The idea is that Blah does some type-level induction on as and supplies 
the function with some appropriate values. Correspondingly, my use sites 
look something like this:

    bar = foo (\HNil -> ...)

Much to my dismay, I quickly discovered that GHC finds these expressions 
quite unfashionable, and it invariably insults them:

    • Ambiguous type variable ‘as0’ arising from a use of ‘foo’
       prevents the constraint ‘(Blah as0)’ from being solved.

The miscommunication is simple enough. I expected that when given an 
expression like

    \HNil -> ...

GHC would see a single pattern of type HList '[] and consequently infer 
a type like

    HList '[] -> ...

Alas, it was not to be. It seems GHC is reluctant to commit to the 
choice of '[] for as, lest perhaps I add another case to my function in 
the future. Indeed, if I were to do that, the choice of '[] would be 
premature, as as ~ '[] would only be available within one branch. 
However, I do not in fact have any such intention, which makes me 
quietly wish GHC would get over its anxiety and learn to be a bit more 
of a risk-taker.

I ended up taking a look at the OutsideIn(X) paper, hoping to find some 
commentary on this situation, but in spite of the nice examples toward 
the start about the trickiness of GADTs, I found no discussion of this 
specific scenario: a function with exactly one branch and an utterly 
unambiguous pattern. Most examples come at the problem from precisely 
the opposite direction, trying to tease out a principle type from a 
collection of branches. The case of a function (or perhaps more 
accurately, a case expression) with only a single branch does not seem 
to be given any special attention.

Of course, fewer special cases is always nice. I have great sympathy for 
generality. Still, I can’t help but feel a little unsatisfied here. 
Theoretically, there is no reason GHC cannot treat

    \(a `HCons` b `HCons` c `HCons` HNil) -> ...


    \a b c -> ...

almost identically, with a well-defined principle type and pleasant type 
inference properties, but there is no way for me to communicate this to 
the typechecker! So, my questions:

 1. Have people considered this problem before?
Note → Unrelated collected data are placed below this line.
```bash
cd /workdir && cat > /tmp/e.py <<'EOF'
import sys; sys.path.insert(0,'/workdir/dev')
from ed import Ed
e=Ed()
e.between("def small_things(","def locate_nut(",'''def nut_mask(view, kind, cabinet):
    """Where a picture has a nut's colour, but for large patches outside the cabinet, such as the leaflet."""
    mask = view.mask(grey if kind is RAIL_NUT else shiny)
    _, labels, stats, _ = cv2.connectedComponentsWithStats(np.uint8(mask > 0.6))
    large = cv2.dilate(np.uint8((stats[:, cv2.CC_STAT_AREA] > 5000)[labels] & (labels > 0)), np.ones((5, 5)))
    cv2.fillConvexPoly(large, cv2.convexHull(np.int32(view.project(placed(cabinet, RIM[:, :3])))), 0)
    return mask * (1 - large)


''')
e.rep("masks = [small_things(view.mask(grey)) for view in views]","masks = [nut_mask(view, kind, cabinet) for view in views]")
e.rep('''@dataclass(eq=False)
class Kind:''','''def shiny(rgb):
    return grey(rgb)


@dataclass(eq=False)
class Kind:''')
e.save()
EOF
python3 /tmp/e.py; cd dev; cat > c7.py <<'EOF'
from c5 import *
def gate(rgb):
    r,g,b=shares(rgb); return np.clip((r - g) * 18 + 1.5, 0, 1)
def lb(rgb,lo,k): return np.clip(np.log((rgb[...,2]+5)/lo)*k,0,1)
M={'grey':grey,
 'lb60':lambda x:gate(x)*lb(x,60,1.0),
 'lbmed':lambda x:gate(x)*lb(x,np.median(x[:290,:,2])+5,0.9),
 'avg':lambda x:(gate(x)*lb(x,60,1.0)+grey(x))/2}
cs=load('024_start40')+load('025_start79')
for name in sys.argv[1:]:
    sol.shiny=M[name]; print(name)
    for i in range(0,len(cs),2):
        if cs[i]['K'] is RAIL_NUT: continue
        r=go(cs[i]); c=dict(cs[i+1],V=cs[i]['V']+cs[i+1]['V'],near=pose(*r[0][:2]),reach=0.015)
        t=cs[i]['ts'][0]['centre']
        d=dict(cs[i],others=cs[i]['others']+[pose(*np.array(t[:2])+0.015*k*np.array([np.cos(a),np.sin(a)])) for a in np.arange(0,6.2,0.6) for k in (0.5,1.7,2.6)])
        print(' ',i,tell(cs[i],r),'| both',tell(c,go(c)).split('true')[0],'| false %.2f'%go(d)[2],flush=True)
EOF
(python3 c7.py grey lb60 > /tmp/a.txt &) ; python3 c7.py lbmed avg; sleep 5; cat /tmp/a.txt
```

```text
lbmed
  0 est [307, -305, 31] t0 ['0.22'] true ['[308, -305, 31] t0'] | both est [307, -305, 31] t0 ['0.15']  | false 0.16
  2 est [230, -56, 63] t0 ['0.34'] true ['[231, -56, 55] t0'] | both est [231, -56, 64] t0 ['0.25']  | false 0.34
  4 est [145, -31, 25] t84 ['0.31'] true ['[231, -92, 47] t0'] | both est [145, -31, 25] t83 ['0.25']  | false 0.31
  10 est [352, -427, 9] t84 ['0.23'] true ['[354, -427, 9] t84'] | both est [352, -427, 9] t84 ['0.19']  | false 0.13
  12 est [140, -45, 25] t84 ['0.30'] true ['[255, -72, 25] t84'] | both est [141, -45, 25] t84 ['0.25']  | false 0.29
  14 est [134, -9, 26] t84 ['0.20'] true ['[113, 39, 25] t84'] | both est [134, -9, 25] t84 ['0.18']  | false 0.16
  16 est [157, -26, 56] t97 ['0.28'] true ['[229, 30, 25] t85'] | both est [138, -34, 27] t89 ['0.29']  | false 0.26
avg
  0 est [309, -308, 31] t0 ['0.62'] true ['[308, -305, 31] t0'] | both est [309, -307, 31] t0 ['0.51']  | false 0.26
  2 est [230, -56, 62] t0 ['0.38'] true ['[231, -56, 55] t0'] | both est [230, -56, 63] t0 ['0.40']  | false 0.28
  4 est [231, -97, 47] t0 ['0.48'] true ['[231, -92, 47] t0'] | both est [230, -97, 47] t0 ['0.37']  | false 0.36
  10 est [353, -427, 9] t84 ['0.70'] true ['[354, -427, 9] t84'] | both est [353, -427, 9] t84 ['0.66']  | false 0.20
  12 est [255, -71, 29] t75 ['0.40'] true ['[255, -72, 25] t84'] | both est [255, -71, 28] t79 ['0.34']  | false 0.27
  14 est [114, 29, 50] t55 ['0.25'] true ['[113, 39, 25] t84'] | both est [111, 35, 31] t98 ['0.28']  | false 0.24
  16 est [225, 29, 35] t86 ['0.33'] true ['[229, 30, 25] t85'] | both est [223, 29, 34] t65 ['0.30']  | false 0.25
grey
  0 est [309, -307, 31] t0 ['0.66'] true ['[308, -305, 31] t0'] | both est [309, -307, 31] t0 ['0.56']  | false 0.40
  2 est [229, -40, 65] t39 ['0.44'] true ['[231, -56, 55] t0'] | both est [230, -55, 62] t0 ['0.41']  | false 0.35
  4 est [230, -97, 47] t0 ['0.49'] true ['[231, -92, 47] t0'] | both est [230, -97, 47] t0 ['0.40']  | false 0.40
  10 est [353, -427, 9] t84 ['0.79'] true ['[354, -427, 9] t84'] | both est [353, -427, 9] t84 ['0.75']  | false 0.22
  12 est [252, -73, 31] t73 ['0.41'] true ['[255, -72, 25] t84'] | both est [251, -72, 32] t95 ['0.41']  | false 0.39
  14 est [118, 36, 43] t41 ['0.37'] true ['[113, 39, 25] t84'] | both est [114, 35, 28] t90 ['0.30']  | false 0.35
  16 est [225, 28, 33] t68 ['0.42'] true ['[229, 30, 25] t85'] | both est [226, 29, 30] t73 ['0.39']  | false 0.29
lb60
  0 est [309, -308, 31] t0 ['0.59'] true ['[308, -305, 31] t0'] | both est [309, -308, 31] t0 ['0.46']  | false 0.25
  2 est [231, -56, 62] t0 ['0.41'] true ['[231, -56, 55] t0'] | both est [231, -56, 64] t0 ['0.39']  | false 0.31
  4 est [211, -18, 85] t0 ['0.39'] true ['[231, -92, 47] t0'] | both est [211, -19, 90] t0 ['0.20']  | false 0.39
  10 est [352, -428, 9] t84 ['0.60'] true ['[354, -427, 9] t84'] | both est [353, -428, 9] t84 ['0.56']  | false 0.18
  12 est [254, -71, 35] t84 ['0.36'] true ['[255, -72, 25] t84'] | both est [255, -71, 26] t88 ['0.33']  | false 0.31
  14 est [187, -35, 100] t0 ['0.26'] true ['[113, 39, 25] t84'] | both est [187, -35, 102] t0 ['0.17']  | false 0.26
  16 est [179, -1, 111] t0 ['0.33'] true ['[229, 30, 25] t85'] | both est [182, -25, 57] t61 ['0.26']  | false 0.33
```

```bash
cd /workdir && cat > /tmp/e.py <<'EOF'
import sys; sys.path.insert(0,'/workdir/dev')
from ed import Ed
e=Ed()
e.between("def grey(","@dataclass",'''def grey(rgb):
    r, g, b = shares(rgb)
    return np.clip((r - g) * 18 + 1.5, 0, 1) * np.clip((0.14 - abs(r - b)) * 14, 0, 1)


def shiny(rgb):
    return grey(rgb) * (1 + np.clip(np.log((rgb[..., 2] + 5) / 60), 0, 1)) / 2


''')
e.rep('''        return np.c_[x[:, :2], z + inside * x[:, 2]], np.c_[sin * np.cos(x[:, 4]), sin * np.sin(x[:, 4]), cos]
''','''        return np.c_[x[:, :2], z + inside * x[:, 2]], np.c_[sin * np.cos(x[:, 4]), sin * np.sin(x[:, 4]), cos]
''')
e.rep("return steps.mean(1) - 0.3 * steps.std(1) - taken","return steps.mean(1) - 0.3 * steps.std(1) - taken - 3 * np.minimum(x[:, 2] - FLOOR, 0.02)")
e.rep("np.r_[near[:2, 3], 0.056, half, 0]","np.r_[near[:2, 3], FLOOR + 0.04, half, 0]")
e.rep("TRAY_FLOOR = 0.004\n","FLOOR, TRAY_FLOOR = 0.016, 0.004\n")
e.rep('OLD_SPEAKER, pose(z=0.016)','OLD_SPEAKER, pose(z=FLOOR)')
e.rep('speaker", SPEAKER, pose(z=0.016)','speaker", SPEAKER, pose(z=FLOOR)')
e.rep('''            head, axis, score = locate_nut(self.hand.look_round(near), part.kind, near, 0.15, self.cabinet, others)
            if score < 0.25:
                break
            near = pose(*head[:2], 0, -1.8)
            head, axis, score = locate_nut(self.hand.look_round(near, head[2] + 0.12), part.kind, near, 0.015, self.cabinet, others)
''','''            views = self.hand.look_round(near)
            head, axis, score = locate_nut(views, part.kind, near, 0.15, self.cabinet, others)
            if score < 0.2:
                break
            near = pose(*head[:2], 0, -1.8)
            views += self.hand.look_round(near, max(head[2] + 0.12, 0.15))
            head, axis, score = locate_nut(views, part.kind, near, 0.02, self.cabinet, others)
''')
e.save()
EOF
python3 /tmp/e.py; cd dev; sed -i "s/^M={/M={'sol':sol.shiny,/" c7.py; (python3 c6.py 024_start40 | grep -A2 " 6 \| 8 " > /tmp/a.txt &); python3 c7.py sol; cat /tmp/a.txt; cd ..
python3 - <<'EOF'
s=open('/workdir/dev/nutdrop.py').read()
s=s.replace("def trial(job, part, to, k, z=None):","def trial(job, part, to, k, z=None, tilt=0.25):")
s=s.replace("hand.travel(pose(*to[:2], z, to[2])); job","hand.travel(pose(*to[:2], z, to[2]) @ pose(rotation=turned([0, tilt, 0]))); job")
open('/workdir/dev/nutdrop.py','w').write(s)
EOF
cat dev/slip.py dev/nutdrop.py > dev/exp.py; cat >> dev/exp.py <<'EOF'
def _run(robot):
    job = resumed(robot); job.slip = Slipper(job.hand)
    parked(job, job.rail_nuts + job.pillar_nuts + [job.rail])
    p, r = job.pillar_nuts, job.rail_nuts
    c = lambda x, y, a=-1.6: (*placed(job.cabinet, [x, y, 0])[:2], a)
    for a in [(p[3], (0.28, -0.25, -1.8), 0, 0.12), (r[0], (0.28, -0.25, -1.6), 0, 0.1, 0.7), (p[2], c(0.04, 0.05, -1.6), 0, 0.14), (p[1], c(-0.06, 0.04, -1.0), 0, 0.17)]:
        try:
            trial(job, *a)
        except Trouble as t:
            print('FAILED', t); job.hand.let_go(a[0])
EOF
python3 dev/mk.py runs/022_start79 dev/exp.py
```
Is it discussed anywhere
 2. Is my desire here reasonable, or is there some deep philosophical
    argument for why my program should be rejected?
 3. If it /is/ reasonable, are there any obvious situations where a
    change targeted at what I’m describing (vague as that is) would
    affect programs negatively, not positively?

I realize this gets rather at the heart of the typechecker, so I don’t 
intend to imply a change of this sort should be made frivolously. 
Indeed, I’m not even particularly attached to the idea that a change 
must be made! But I do want to understand the tradeoffs better, so any 
insight would be much appreciated.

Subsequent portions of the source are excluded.